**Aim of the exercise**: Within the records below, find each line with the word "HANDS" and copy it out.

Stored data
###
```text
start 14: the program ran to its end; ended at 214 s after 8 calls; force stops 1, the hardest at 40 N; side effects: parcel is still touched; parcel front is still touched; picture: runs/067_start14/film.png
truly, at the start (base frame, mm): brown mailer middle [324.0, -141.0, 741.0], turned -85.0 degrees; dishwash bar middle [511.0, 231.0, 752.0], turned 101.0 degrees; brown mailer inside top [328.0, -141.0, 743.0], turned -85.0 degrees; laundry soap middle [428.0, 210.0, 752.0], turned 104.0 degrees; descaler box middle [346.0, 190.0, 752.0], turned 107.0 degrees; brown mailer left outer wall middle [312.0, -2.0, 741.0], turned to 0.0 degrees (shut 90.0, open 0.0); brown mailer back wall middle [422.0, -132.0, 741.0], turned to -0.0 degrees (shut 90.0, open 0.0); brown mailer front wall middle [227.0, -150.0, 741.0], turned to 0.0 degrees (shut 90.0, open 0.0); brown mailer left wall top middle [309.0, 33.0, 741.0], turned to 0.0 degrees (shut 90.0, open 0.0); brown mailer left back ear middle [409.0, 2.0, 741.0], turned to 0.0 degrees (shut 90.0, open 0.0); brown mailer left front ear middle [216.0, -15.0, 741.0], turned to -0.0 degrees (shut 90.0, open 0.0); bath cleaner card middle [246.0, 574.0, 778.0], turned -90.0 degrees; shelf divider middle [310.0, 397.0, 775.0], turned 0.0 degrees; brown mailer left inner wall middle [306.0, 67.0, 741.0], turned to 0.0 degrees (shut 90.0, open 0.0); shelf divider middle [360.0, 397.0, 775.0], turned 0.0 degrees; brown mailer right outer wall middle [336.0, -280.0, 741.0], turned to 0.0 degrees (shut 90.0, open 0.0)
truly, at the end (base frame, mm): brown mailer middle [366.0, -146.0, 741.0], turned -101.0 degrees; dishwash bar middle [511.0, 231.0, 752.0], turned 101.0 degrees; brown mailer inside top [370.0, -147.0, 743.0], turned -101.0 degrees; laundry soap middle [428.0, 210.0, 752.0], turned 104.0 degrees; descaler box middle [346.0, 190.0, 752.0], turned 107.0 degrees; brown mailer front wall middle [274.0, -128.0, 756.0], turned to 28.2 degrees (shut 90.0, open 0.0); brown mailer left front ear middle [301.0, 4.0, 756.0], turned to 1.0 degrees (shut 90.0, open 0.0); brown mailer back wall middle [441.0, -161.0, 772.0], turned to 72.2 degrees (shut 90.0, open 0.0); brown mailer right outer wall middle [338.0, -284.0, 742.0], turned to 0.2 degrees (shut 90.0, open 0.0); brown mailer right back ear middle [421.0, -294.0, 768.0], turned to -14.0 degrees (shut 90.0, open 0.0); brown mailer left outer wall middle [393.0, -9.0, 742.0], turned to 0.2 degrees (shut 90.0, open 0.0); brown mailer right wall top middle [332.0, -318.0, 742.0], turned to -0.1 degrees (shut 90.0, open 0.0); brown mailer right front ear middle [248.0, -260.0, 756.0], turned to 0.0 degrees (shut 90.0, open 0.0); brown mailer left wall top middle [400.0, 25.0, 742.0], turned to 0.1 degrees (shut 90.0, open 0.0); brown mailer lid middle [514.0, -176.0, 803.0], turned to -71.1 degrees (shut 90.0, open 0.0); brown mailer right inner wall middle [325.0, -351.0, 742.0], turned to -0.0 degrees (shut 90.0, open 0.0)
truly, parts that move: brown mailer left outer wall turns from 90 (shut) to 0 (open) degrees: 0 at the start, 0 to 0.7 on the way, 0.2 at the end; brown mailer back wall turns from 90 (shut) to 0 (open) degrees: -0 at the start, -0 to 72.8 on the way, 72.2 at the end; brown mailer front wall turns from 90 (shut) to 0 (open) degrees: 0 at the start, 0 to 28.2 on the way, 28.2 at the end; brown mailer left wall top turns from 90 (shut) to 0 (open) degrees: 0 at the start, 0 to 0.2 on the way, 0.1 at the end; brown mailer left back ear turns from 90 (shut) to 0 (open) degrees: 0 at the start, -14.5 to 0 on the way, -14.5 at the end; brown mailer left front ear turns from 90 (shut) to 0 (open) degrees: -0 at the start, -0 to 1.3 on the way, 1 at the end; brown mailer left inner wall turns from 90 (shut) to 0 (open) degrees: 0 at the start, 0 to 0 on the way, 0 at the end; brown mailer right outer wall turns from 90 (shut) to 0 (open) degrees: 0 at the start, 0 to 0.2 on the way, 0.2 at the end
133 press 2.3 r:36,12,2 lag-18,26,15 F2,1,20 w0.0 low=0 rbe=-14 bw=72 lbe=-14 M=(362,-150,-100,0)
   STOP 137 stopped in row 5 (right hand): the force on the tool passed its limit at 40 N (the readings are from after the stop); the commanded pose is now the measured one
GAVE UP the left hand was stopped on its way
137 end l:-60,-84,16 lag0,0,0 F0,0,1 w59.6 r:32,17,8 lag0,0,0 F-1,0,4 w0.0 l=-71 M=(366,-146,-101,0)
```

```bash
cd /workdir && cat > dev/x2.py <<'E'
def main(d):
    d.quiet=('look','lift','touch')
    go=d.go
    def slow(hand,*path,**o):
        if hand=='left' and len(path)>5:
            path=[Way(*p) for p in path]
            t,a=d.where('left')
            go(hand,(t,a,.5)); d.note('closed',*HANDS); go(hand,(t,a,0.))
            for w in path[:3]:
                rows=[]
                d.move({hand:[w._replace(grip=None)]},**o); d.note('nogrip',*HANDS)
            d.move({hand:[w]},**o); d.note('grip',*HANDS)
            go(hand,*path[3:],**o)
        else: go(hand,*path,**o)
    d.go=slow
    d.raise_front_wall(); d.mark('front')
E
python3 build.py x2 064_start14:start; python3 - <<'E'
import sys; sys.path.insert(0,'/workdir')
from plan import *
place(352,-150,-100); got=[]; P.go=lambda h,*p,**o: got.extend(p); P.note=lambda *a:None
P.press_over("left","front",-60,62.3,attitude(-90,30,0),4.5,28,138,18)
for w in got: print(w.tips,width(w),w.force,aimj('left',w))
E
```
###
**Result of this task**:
            go(hand,(t,a,.5)); d.note('closed',*HANDS); go(hand,(t,a,0.))
                d.move({hand:[w._replace(grip=None)]},**o); d.note('nogrip',*HANDS)
            d.move({hand:[w]},**o); d.note('grip',*HANDS)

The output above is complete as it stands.